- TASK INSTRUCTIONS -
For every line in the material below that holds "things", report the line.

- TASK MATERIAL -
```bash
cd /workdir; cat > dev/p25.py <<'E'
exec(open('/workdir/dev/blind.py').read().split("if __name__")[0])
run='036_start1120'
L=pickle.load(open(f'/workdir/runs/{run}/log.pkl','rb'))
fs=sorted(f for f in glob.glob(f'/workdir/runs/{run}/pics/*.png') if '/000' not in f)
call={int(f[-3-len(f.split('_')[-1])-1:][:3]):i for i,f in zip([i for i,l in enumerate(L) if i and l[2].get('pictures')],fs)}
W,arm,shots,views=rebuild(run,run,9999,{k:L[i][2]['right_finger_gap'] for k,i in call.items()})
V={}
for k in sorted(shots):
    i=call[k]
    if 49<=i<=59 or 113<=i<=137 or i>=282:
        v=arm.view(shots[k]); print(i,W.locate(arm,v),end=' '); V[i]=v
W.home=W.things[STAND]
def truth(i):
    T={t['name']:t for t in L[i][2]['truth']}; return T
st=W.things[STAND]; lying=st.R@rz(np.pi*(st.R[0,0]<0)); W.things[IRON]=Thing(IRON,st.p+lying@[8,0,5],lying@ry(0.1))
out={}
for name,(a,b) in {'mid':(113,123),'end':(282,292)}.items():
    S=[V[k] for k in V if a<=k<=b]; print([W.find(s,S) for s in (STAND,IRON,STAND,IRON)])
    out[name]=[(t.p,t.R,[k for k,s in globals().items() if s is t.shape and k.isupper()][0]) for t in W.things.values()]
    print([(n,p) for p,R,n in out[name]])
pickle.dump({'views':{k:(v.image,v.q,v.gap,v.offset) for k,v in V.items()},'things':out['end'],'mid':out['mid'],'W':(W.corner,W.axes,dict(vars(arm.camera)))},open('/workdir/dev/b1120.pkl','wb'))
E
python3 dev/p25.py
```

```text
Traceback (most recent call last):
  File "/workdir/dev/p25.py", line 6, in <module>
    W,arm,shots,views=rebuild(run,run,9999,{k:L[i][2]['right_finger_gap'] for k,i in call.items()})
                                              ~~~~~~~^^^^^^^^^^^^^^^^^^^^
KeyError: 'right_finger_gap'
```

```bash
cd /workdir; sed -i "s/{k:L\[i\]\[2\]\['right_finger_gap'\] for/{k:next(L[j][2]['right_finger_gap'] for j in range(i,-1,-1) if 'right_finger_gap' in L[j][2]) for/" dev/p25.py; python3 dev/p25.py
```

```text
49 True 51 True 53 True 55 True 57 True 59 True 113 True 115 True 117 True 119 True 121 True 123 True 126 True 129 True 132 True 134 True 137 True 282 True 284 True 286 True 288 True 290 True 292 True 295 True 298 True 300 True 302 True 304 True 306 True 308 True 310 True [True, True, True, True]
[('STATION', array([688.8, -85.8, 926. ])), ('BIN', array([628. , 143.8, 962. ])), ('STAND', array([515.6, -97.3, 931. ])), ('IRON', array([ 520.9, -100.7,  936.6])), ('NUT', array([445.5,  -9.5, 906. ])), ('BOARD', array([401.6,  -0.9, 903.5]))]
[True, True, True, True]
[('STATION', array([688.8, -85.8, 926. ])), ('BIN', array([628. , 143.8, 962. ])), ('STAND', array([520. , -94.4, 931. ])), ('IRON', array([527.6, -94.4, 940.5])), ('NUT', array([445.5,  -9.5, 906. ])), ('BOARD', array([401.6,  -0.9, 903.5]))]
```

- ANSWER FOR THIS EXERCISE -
W.home=W.things[STAND]
st=W.things[STAND]; lying=st.R@rz(np.pi*(st.R[0,0]<0)); W.things[IRON]=Thing(IRON,st.p+lying@[8,0,5],lying@ry(0.1))
    out[name]=[(t.p,t.R,[k for k,s in globals().items() if s is t.shape and k.isupper()][0]) for t in W.things.values()]
pickle.dump({'views':{k:(v.image,v.q,v.gap,v.offset) for k,v in V.items()},'things':out['end'],'mid':out['mid'],'W':(W.corner,W.axes,dict(vars(arm.camera)))},open('/workdir/dev/b1120.pkl','wb'))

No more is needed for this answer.